- Born: March 2, 1946 (age 79) Colorado Springs, Colorado, United States
- Genres: Psychedelic rock; surf rock; country rock;
- Occupation: Musician
- Instruments: Bass guitar; vocals;
- Years active: 1963–2004
- Labels: Challenge; Living Legend; Reprise; Capitol;

= Shaun Harris =

Shaun Harris (born March 2, 1946) is an American musician best-remembered as the bassist of the psychedelic rock band the West Coast Pop Art Experimental Band (WCPAEB). Throughout his music career, Harris worked closely with Michael Lloyd on projects outside the WCPAEB including the Rogues, California Spectrum, and Brigadune. In 1973, he recorded a self-titled solo album on Capitol Records.

==Biography==

Born in Colorado Springs, Colorado, Harris is the eldest son of symphonic composer Roy Harris. In 1962, the family moved to Los Angeles, where a year later Shaun Harris, along with his younger brother Danny, began performing in the Kim Fowley-produced surf rock band the Snowmen. In 1964, the group released the "Ski Storm" single on Challenge Records. While attending the Hollywood Professional School, the Harris brothers befriended Michael Lloyd, the leader of the rival band the Rouges. Shortly afterwards, Shaun Harris assumed the role of bass guitarist with the Rouges, and recorded the single "Wanted: Dead or Alive" for Fowley's own Living Legend record label in 1965. Another project, known as the Laughing Wind, recorded the single, "Good to Be Around" in the same year.
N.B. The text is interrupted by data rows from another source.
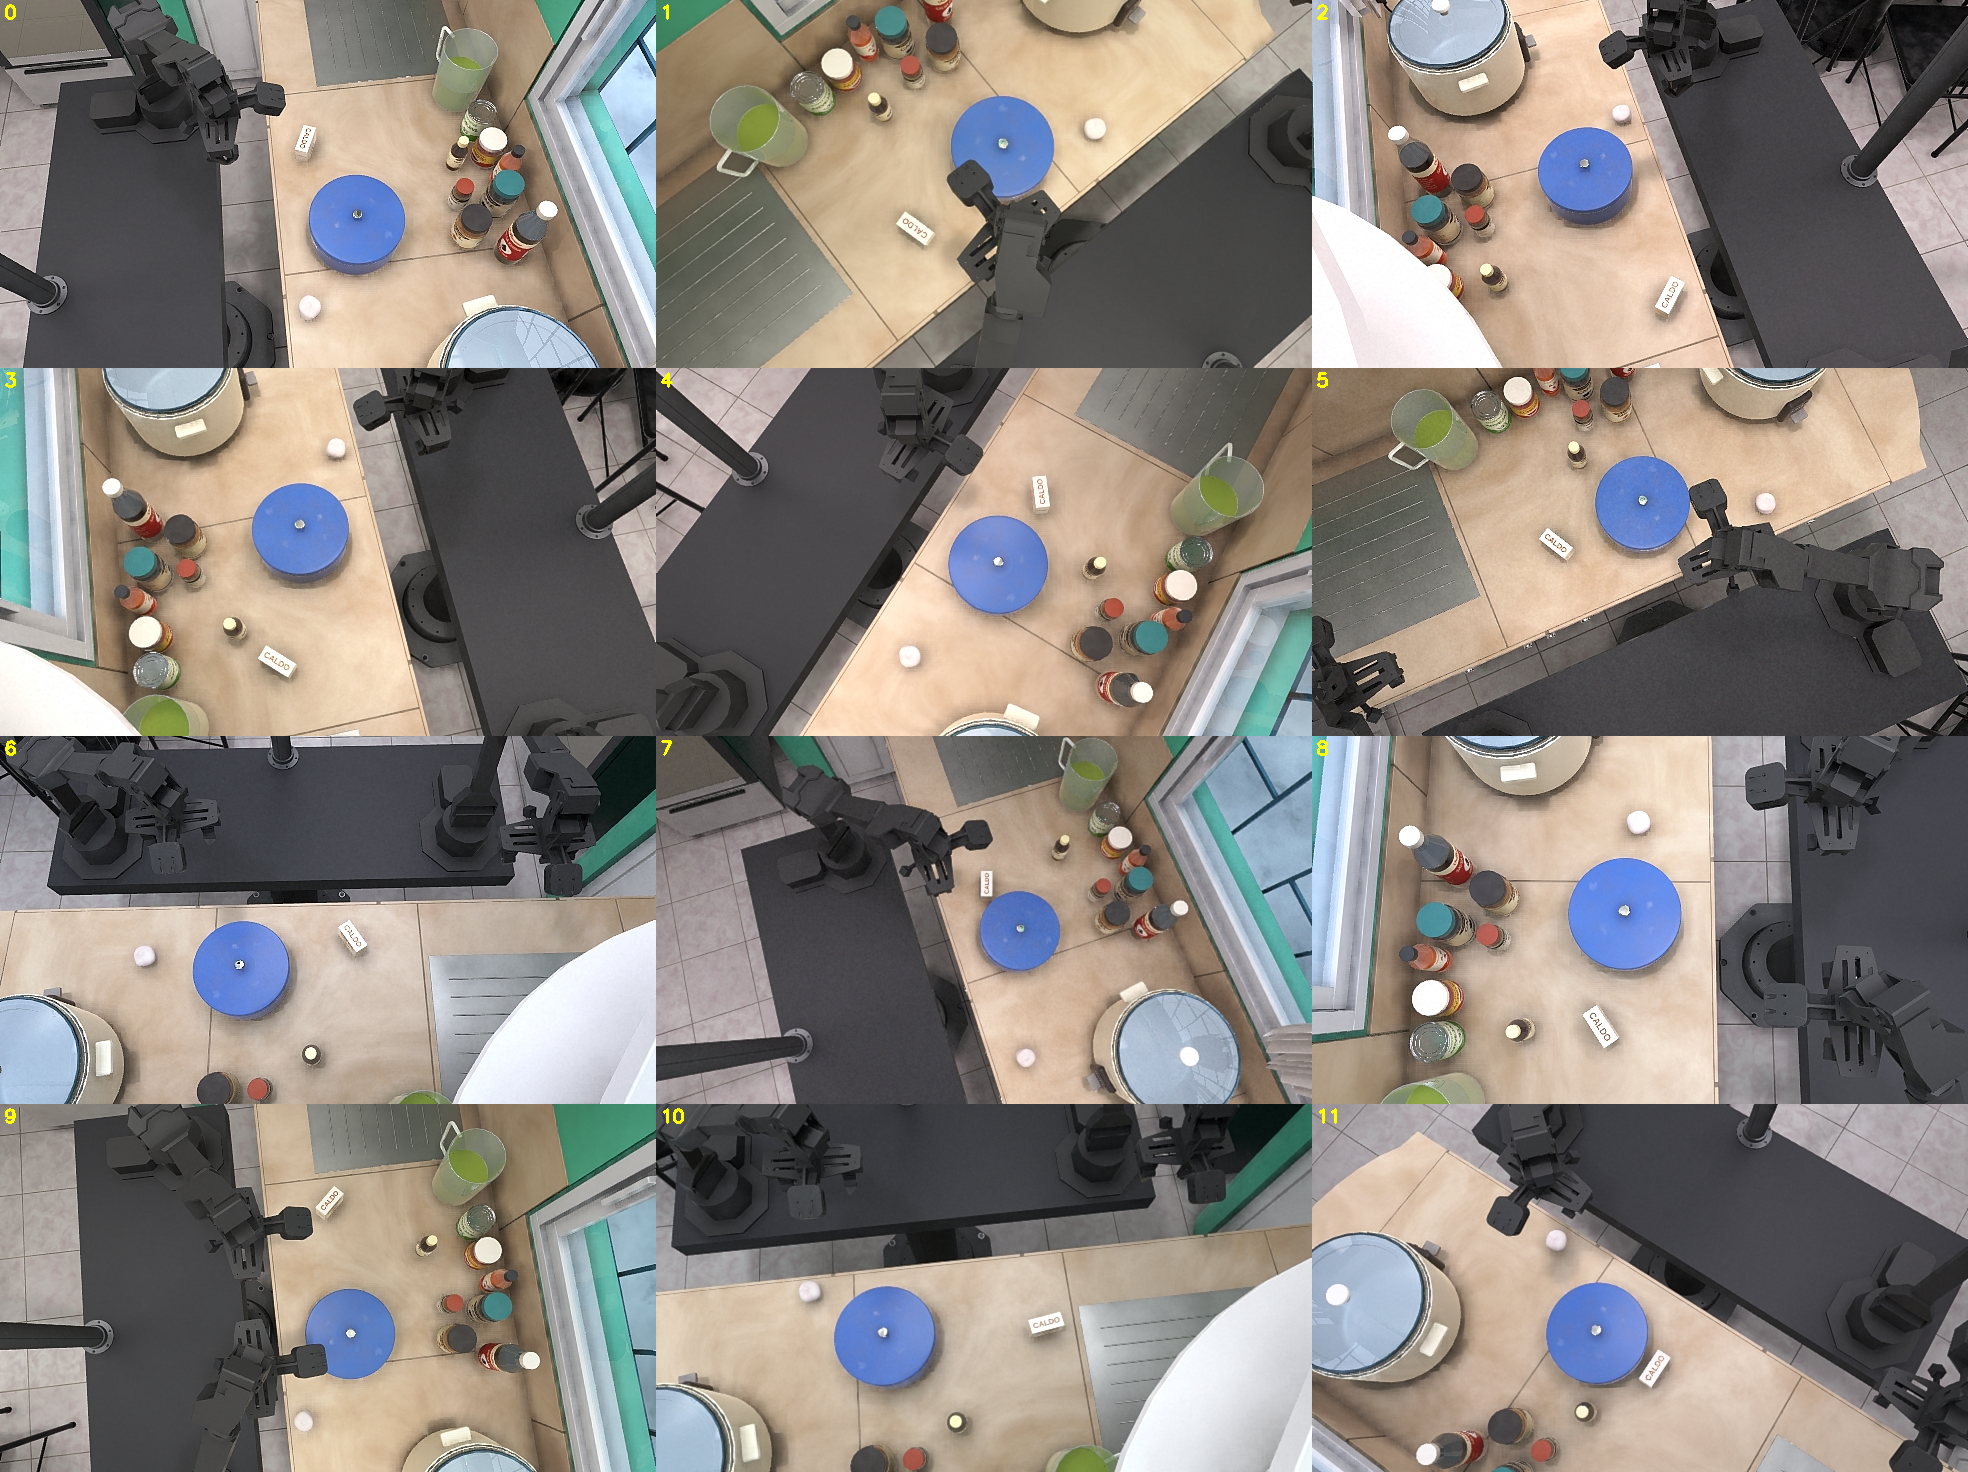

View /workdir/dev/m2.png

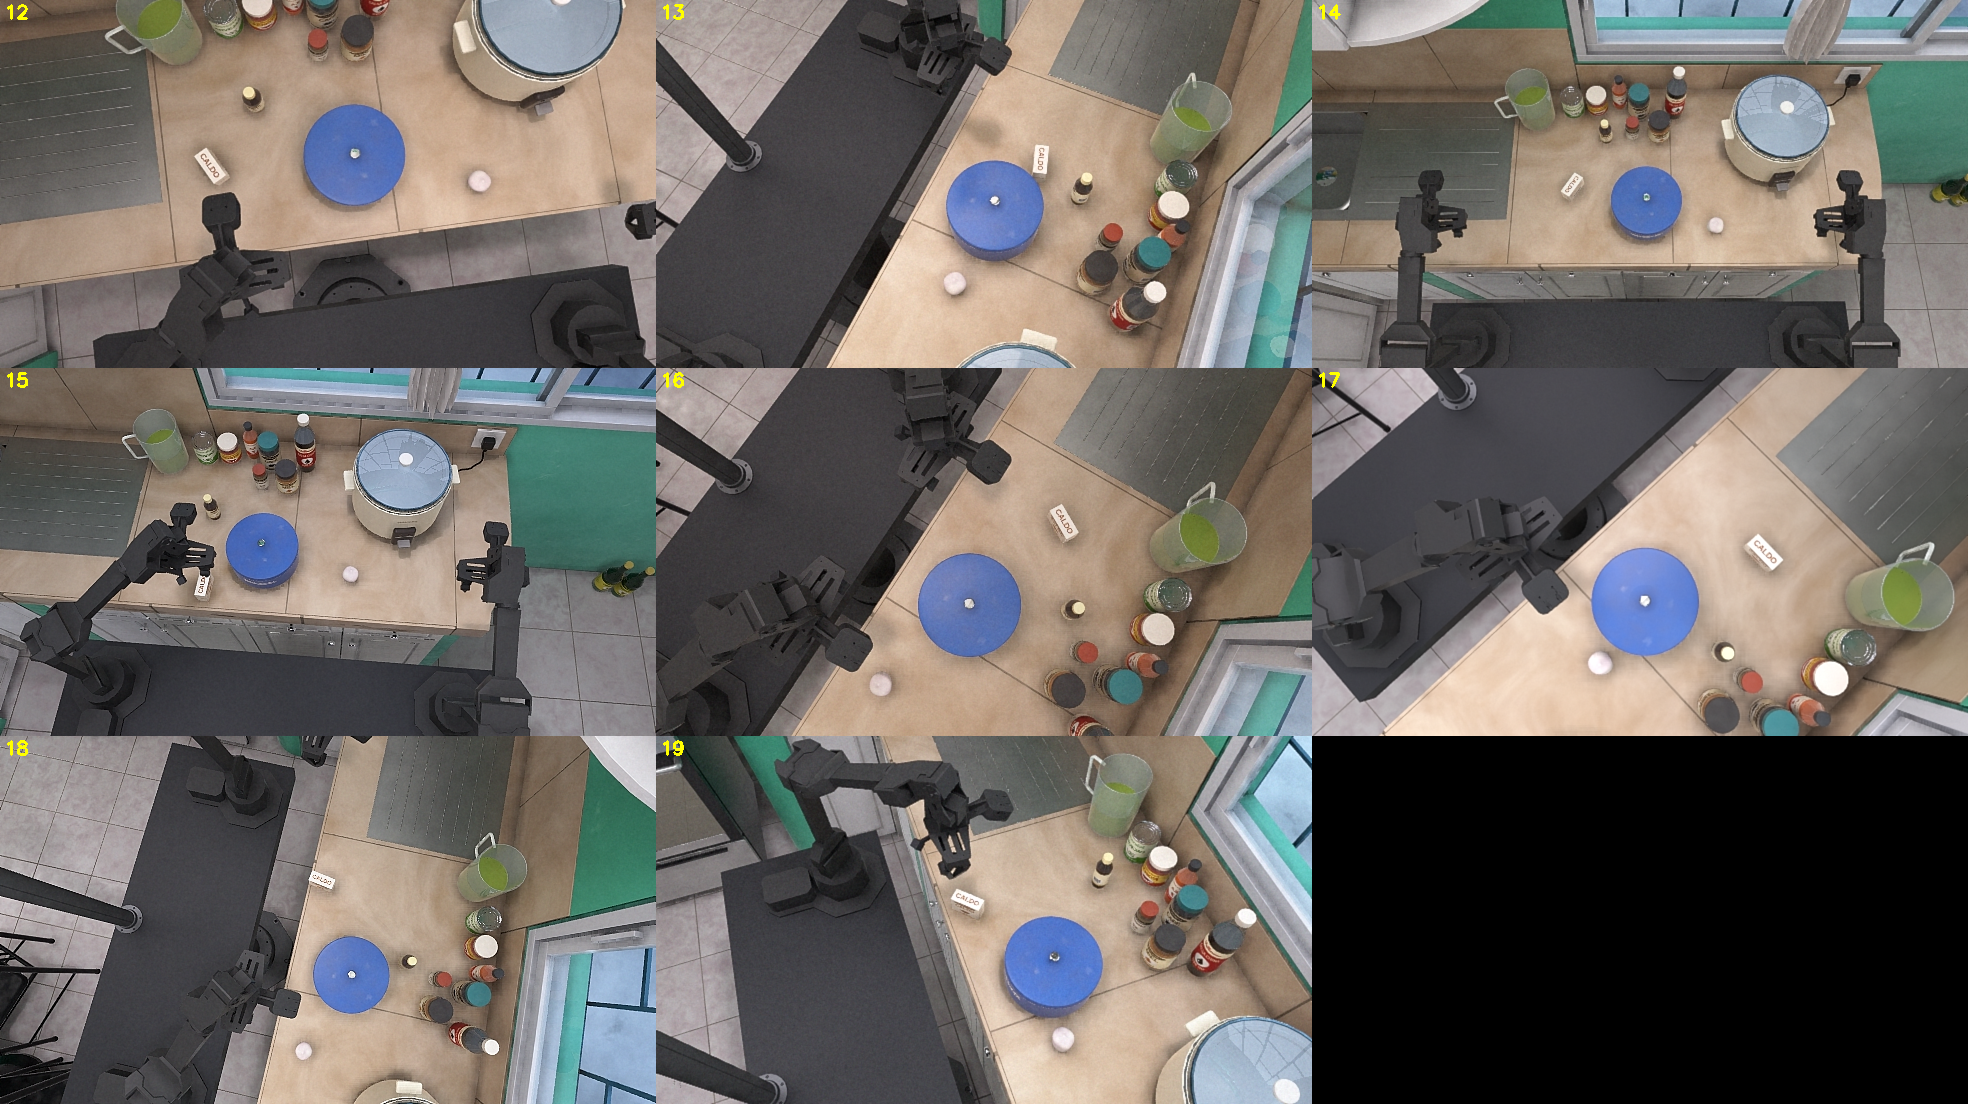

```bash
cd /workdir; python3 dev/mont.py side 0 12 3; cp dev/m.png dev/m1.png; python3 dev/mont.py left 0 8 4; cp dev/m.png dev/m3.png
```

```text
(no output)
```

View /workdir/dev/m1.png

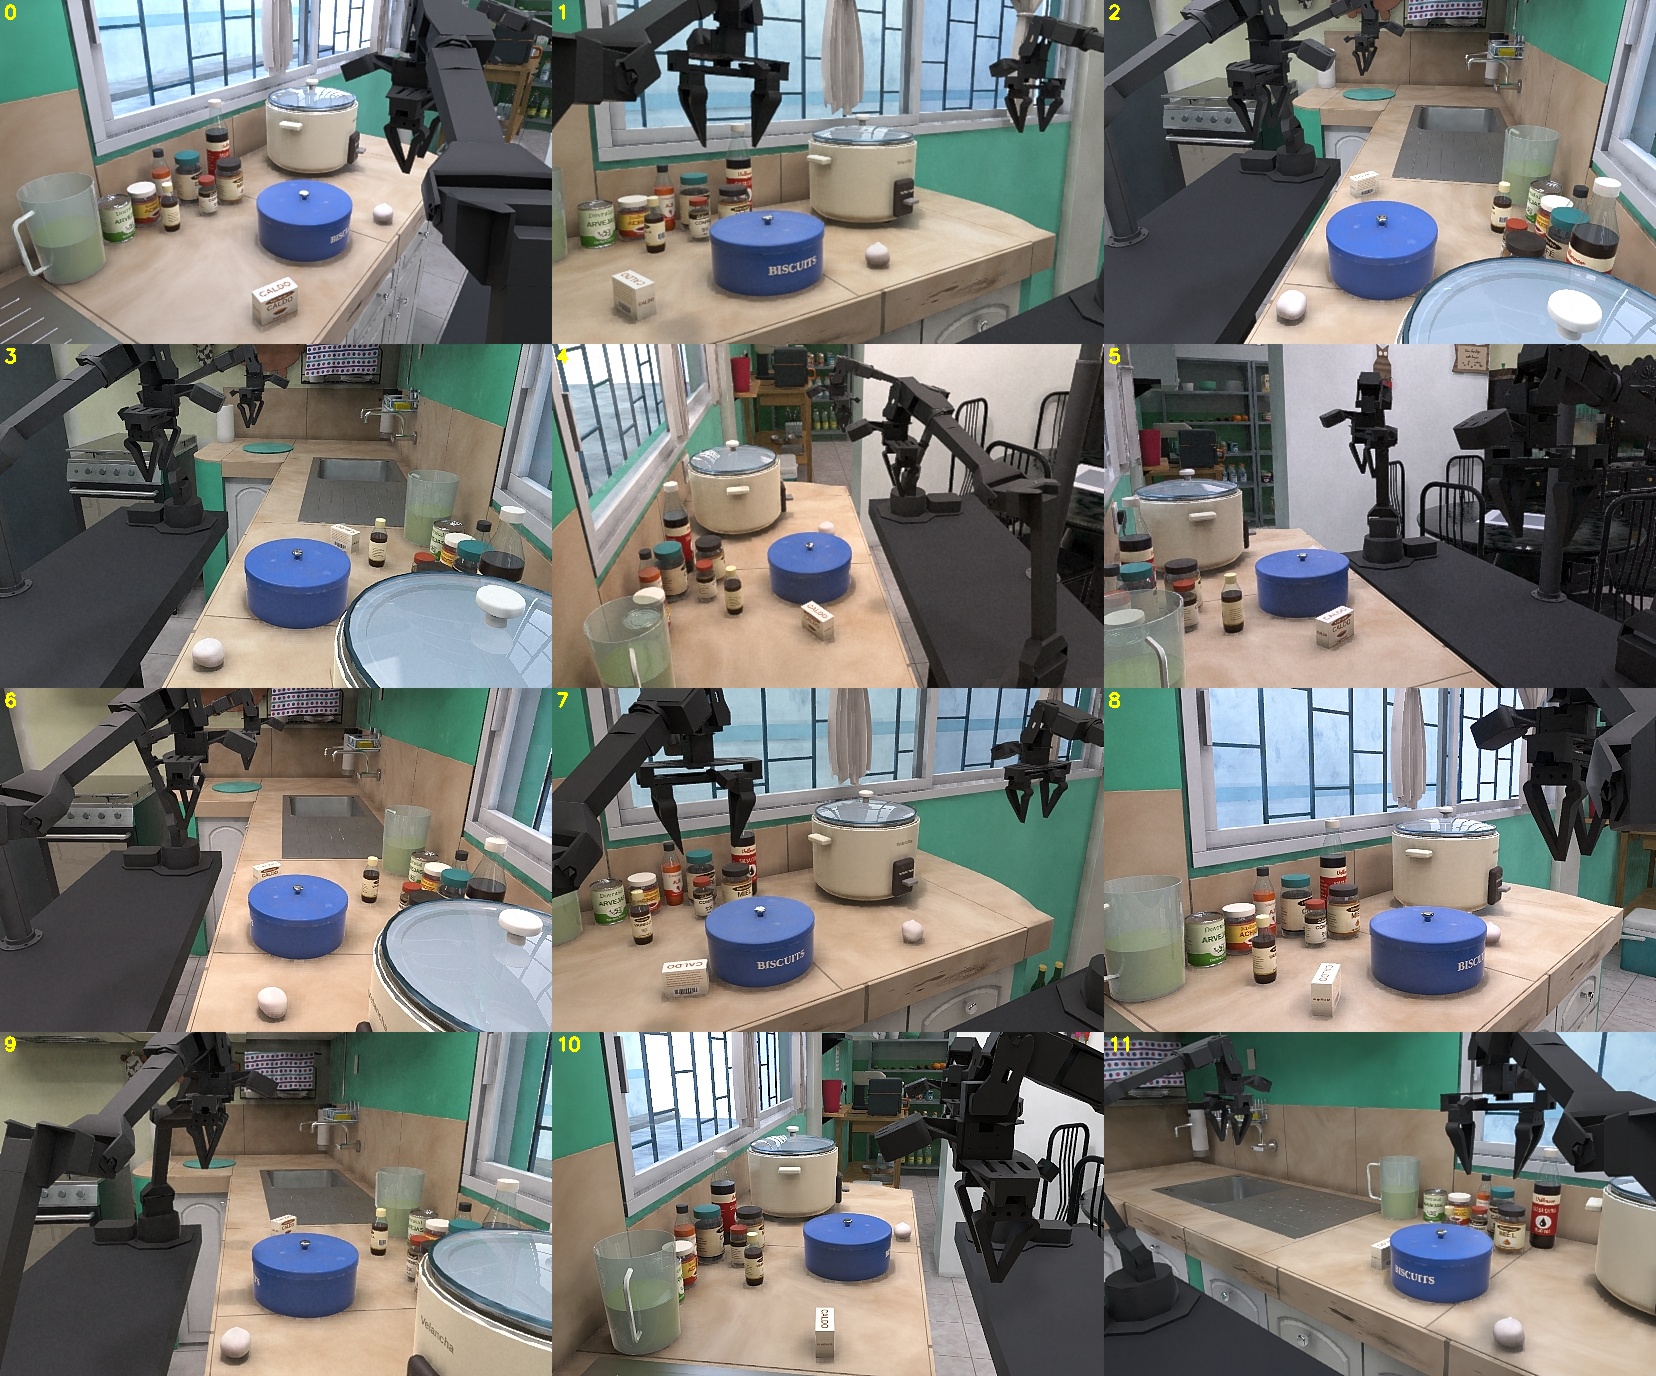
The Harris brothers and Lloyd recorded demos, which would later appear on the West Coast Pop Art Experimental Band's debut album Volume One in 1966. Released on the small FiFo label, Volume One was made possible thanks to Bob Markley, a former scholar of law attempting to gain fame on the Sunset Strip with the group under his command. Shaun Harris is the only band member, other than Markley, to appear on every album recorded by the WCPAEB, including the final effort credited to "Markley A Group" in 1970. Between 1967 and 1968, while the group was on hiatus, Harris and Lloyd formed the side-project, California Spectrum, which performed live and released two singles "Sassafras" and "She May Call You Up Tonight" in early 1968. Following the distribution of Markley A Group, the WCPAEB disbanded.

A year after the band's demise, Harris recorded the solo single "I'll Cry Out from My Grave (God I'm Sorry)", a rare sunshine pop record produced by Lloyd and released under the alias Brigadune. In 1973, Harris signed with Capitol Records issuing a self-titled album which boasted a country rock sound unheard of in any of his earlier work. Recorded with top session musicians from the Wrecking Crew, Beach Boy Bruce Johnston, and Lloyd, Shaun Harris was nonetheless hindered by sharing the same release date as Pink Floyd's The Dark Side of the Moon. In the 1990s, the album acquired a cult following, particular among WCPAEB fans, and was reissued on Rev-Ola Records in 2005 with the mono version of "I'll Cry Out from My Grave (God I'm Sorry)". Music critic Jason Ankeny described Shaun Harris as mainstream pop far departing from Harris's stint with the WCPAEB, but also noted its "melodies and arrangements are atypically complex and its lyrics are profoundly introspective, exploring themes of melancholy, self-doubt, and even suicide with uncommon candor".

The poor sales of the album prompted Capitol Records to cut Harris from their roster. He reunited with Lloyd and his brother for smaller projects including Grand Concourse and Rockit, and also served as president of Barry Manilow's publishing company before retiring from music in 2004. Harris has since been living in Oregon to write a play about his life.